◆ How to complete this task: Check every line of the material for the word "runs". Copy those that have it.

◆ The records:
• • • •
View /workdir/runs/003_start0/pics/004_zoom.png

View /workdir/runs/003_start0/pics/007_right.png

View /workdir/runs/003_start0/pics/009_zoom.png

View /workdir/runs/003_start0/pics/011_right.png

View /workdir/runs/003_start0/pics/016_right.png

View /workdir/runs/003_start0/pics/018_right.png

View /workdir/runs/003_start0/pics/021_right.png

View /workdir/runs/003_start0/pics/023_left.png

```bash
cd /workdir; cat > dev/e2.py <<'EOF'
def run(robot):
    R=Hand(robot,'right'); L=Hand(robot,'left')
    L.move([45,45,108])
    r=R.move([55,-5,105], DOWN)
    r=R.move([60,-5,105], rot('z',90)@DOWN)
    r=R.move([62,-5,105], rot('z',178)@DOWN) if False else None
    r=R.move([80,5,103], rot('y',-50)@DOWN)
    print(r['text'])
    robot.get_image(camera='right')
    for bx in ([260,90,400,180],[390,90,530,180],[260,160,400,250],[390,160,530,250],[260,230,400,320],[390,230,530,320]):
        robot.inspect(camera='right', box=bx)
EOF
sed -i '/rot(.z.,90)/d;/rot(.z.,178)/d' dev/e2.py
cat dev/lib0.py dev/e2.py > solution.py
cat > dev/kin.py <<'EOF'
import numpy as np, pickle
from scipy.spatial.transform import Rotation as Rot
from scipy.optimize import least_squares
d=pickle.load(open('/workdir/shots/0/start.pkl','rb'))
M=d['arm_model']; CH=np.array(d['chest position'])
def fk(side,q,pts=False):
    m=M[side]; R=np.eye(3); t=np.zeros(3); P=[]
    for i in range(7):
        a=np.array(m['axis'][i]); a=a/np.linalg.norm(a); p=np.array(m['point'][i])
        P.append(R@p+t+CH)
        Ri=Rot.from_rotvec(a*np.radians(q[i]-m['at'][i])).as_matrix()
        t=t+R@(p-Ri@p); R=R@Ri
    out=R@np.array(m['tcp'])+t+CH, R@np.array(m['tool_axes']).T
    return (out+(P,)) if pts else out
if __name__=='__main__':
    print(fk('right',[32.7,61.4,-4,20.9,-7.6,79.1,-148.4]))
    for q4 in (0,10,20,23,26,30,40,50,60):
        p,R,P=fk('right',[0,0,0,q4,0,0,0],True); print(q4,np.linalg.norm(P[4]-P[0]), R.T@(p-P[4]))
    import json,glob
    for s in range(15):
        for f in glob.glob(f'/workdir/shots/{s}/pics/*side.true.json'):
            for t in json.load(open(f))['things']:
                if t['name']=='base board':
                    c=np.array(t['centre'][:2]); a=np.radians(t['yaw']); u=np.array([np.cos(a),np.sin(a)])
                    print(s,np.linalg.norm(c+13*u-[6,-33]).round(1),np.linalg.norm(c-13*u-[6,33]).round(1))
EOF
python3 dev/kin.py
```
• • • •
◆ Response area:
View /workdir/runs/003_start0/pics/004_zoom.png
View /workdir/runs/003_start0/pics/007_right.png
View /workdir/runs/003_start0/pics/009_zoom.png
View /workdir/runs/003_start0/pics/011_right.png
View /workdir/runs/003_start0/pics/016_right.png
View /workdir/runs/003_start0/pics/018_right.png
View /workdir/runs/003_start0/pics/021_right.png
View /workdir/runs/003_start0/pics/023_left.png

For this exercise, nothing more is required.